For the record, here's the precious note that she decided to send to Joe Rogan:

"Unfortunately it is extremely clear there is an extreme amount of jealousy and resentment you have towards Carlos. He carries himself with pride and class and doesn't walk around looking like he needs a free meal and a razor to clean up. I don't care if he does steal shit from other people because it is obvious that he must tell the shit better than others. I have seen his show and it is always a sell out and it makes people laugh and go home feeling good. You are only out there to be an ass like always because you feel inferior to Carlos and will never be as popular or successful as he is. I don't care that you did Fear Factor because you sucked in that also. So why don't you get a life and take a shower and shave up and head to your local mission and get a free meal you loser!!!!!!!!!!!!!!!!!"
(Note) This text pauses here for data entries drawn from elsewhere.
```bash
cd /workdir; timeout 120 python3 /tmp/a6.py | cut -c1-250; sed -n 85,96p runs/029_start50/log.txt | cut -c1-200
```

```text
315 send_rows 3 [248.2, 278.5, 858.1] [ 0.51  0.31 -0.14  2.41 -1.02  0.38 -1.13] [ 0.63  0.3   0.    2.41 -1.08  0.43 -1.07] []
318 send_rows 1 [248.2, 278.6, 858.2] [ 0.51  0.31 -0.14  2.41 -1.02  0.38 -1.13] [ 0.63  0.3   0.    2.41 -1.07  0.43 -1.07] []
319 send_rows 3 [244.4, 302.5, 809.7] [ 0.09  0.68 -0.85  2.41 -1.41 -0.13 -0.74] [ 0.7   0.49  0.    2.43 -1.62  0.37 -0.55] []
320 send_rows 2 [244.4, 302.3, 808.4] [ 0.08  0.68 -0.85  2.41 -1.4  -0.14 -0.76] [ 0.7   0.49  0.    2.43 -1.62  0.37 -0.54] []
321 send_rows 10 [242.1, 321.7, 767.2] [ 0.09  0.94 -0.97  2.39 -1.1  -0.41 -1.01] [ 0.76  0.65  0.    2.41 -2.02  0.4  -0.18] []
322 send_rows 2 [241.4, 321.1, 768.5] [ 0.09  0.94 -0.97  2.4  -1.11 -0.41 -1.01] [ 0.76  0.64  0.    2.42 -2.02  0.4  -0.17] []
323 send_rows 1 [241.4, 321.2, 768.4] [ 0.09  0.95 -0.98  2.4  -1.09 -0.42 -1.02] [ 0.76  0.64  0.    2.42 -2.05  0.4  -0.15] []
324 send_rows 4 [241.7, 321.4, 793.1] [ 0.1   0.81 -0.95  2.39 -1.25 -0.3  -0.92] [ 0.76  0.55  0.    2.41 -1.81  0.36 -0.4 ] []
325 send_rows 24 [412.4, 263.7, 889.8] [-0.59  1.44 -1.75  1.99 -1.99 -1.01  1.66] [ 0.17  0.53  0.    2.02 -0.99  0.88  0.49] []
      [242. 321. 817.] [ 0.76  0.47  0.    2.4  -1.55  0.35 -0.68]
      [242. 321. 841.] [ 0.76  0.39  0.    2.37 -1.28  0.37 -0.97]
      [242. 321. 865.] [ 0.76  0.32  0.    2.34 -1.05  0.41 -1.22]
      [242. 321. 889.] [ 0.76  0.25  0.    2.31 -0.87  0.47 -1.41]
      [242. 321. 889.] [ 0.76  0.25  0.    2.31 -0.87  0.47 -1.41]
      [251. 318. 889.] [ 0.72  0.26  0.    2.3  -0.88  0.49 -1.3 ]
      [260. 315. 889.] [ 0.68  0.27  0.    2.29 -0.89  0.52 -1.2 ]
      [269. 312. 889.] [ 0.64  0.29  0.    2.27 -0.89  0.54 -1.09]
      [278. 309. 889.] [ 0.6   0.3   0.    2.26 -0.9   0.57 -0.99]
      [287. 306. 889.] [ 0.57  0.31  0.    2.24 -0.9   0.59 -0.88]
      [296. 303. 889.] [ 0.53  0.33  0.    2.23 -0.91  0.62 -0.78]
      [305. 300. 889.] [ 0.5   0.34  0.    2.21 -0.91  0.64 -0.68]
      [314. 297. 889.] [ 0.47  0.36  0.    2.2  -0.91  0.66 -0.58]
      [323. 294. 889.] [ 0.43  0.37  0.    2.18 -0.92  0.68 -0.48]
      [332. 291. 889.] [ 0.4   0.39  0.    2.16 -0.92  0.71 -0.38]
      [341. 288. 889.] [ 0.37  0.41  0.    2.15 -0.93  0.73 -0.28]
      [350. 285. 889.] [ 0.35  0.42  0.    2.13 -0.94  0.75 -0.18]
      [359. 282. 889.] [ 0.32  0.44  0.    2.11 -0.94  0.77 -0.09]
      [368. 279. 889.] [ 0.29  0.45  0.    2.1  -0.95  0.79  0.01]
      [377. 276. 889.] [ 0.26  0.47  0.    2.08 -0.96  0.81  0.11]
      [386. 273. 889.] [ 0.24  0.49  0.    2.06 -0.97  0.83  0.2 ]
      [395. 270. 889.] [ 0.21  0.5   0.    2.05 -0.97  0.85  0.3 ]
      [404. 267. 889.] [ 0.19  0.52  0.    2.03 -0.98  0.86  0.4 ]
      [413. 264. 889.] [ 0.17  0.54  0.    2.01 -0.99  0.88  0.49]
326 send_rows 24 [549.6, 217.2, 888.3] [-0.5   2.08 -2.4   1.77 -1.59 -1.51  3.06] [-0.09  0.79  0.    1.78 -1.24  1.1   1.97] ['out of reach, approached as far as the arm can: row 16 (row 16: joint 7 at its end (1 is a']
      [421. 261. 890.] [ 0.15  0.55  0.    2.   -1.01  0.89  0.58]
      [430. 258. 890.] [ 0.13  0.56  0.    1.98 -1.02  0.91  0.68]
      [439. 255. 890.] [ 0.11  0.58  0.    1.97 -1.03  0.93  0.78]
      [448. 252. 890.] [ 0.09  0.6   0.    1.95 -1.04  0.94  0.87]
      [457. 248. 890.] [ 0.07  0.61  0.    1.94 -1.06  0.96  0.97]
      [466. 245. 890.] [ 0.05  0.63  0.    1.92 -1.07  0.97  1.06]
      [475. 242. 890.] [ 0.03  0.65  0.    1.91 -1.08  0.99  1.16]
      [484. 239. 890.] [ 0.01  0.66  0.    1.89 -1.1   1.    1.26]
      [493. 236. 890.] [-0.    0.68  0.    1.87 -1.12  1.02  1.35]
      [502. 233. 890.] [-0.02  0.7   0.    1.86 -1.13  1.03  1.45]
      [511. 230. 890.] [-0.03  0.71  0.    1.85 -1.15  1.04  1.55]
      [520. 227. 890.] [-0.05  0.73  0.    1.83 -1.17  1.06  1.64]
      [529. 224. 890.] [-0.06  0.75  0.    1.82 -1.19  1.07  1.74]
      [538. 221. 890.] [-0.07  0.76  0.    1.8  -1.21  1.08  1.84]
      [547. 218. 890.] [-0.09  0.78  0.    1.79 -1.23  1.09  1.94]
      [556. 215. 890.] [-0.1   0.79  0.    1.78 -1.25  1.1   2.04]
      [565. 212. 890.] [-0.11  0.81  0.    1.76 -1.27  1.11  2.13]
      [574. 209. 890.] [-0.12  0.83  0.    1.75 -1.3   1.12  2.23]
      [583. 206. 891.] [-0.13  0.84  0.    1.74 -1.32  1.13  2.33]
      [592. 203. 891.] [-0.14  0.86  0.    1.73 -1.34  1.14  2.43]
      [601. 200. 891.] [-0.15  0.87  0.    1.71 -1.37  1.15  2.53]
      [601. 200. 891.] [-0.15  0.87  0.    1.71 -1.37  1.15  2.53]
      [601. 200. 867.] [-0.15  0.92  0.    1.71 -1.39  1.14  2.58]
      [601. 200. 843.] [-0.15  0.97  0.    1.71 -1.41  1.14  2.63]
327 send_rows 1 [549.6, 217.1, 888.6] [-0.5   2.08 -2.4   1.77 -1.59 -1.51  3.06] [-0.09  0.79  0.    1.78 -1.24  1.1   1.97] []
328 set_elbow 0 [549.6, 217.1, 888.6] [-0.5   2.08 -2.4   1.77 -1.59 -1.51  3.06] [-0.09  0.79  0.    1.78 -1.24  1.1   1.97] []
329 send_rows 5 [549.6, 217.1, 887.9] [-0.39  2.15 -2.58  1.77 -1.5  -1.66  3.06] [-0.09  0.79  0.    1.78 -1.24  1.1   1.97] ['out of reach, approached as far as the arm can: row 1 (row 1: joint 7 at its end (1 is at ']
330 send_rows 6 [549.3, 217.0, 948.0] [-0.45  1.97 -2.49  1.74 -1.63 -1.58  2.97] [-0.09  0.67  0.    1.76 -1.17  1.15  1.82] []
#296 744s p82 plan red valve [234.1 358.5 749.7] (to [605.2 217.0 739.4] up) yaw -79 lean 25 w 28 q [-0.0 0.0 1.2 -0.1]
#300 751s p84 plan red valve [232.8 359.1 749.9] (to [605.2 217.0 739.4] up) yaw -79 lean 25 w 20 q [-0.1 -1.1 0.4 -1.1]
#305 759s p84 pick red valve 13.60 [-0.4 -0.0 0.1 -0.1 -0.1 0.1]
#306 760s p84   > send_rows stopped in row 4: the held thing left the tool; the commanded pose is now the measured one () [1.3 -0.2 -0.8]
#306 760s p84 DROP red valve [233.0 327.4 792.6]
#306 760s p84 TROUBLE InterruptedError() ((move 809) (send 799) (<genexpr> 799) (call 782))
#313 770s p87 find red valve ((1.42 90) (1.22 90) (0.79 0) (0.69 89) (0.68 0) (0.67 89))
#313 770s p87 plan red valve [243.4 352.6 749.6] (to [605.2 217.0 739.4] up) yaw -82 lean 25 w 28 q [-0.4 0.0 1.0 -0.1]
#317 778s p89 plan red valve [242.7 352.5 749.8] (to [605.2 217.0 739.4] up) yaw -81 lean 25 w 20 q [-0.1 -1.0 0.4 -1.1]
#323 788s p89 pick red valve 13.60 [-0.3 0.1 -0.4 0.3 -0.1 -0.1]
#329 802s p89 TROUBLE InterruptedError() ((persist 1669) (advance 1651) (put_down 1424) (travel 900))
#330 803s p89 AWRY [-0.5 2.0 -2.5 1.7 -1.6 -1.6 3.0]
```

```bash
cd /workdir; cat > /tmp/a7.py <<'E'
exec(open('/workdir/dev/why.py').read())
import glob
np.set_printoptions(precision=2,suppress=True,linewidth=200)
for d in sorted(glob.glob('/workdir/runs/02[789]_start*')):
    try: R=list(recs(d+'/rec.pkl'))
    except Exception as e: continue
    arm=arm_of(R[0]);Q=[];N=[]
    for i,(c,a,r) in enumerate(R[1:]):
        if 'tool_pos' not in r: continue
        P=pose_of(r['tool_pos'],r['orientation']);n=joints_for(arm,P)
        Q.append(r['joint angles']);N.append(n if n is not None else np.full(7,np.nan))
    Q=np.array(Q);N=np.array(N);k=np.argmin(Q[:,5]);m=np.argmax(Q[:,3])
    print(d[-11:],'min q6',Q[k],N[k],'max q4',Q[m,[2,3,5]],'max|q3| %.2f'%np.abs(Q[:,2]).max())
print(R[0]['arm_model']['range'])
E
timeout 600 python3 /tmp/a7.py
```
First of all, it makes sense that this bottom-feeder would feel uplifted by Carlos...he's an even bigger loser. All of that fake hispanican humor probably feeds right into the bigoted pseudo-jokes she and her trashy friends tell in the vast industrial cafeteria of whatever assembly line she works on. Plus, if she were a good christian, she'd offer up that free meal herself. I'm just saying...

But this woman is just one more example of a repetitive theme. If we measure human beings on a scale of 1-10 for their intelligence, worth, contributions to the world...any number of characteristics that we as a society claim to hold dear, this woman would be a 2 or 3 at best. Yet she's coming into the fray like she's way higher on the food chain. Like she actually has something to offer that the world wants.

On the opposite end of the spectrum, you'll almost always hear a beautiful girl admit that she thinks she's 'plain' rather than pretty; a highly intelligent person will tells you that he or she is 'just average'. Because the truth is, people with some sense of themselves and the world around them know that there is always someone out there who is smarter, better looking, or more competent on a number of levels.

Yet the dregs of society shamelessly present themselves as if they are the standard by which the bar is set. Ask a 400-pound woman in spandex how she looks and you'll hear "I look good!" Ask someone who's never traveled more than an hour outside of the town that they grew up in, much less say visited a foreign country, and they'll expound for hours on foreign policy. Ask a person who's never in his life handled his own finances with any aplomb, and he'll be glad to tell you how the American economy works and where it falls short.

This woman is one of those people. A bottom-feeder with too much confidence. Maybe there's something about being on the lower half of the scale of humanity that doesn't allow for any sense of shame. Maybe there's some human defense mechanism that allows them to inherently believe they're much better than they are and thus prevent them from committing suicide en masse.

For the rest of us, there's not much gray area. It boggles the mind that these folks can't see it in themselves, but we all know they're losers. The fact that this woman doesn't "care if he steals shit from other people" speaks volumes about her character, even without the ghastly photos. Hopefully some of this backlash will get back to her, and she might start to realize just how fucking pathetic she really is.

2/22/2007



Other Folks Weigh in on Joe Rogan vs. Carlos Mencia

Pauly Shore actually comes out and says "Joe is right", and then follows that up with a sniveling round of, 'but he should shut the fuck up and take it.' Methinks Pauly should make it his life mission to make sure he never goes to jail.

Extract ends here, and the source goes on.